I'm trying to convert my meagre ASM skills into C. I had wrongly assumed that a char (or the result of a char expression) would be understood as 'false' if it equalled 0 (ie 0b00000000) or 'true' if greater than 0 (eg 0b10000000). After an entire afternoon struggling with the logic of a few lines of code, I discover this is not so. Specifically, I'm interested in whether any bits between RB4 and RB7 are low. RB0 to RB3 could be anything. So I do this:
PORTB | 0b00001111

Then I 1's complement the result:
~(PORTB | 0b00001111)

If RB4 to RB7 had been all ones, I would now have an expression that evaluated to 0b00000000; or if (say) RB7 had been 0, then I would have 0b10000000. My intention is to use it in a statement:
if (~PORTB | 0b00001111) {stuff...

In ASM, I could just use comf whatever, btfsc STATUS,Z. Am I missing an obvious construction that would work in C?

Cheers
John

Mechatrommer:

--- Quote ---After an entire afternoon struggling with the logic of a few lines of code
--- End quote ---
yeah! hacking for the one goddamn bit. now you know the fun thing when somebody else encapsulated a funny standard into their library. but i cannot see why "greater or other than zero byte" = false.

Rufus:

--- Quote from: icon on April 28, 2012, 06:56:18 pm ---Am I missing an obvious construction that would work in C?

--- End quote ---

You are probably missing integer promotion rules.

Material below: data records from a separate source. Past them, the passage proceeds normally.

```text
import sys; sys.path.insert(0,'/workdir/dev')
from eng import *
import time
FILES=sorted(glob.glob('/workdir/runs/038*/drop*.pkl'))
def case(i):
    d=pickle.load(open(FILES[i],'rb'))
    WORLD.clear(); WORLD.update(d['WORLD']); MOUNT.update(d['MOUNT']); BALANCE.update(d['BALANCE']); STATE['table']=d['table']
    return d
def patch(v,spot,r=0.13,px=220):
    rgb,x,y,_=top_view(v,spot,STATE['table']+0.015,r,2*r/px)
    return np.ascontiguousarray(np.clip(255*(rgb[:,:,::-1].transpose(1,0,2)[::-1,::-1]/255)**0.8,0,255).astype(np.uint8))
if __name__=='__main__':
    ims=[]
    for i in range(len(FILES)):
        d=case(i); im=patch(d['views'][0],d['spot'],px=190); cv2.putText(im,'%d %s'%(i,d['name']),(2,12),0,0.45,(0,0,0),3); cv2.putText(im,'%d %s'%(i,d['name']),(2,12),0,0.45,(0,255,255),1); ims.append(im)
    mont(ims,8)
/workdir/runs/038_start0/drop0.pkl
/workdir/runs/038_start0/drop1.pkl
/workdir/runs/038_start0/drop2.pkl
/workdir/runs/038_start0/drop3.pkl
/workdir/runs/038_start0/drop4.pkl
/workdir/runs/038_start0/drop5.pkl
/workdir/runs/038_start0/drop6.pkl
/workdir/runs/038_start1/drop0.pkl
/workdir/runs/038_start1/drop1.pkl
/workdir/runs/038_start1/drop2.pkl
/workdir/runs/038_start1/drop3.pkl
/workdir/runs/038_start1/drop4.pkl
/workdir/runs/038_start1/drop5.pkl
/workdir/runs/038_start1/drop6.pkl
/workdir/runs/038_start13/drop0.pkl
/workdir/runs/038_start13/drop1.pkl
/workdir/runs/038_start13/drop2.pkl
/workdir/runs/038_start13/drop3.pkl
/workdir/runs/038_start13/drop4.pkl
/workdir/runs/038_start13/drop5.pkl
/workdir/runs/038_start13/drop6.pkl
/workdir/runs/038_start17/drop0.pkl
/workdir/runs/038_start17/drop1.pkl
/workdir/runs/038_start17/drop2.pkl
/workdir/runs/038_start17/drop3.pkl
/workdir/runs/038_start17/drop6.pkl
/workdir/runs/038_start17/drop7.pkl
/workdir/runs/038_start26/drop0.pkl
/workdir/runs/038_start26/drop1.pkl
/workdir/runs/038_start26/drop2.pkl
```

Values in expressions are promoted to a minimum size of int before evaluation. For some expressions this makes no difference and the compiler can optimize away the inefficiency, but, not in your case.

(PORTB & 0xF0)

Will be true if any of bits 4 to 7 are set in PORTB.

If you understand assembler looking at the code the compiler generates will help you understand the language. If you are using the free version of Hitech PICC the generated code will horribly inefficient.

IanB:
I think you are doing it backwards.

First mask out the bits you are interested in:

PORTB & 0xF0

Now compare with the all ones value:

(PORTB & 0xF0) == 0xF0

If this expression is true you have all ones. If this expression is false you have one or more zero bits.

IanB:

--- Quote from: icon on April 28, 2012, 06:56:18 pm ---I had wrongly assumed that a char (or the result of a char expression) would be understood as 'false' if it equalled 0 (ie 0b00000000) or 'true' if greater than 0 (eg 0b10000000). After an entire afternoon struggling with the logic of a few lines of code, I discover this is not so.
--- End quote ---

It is indeed so, by the way. That is not what is going wrong. Checking intermediate values with print statements or a debugger would help you see why your code is not working. Spending an afternoon struggling is not good when you could simply debug your code line by line and immediately find where it is not doing what you expect.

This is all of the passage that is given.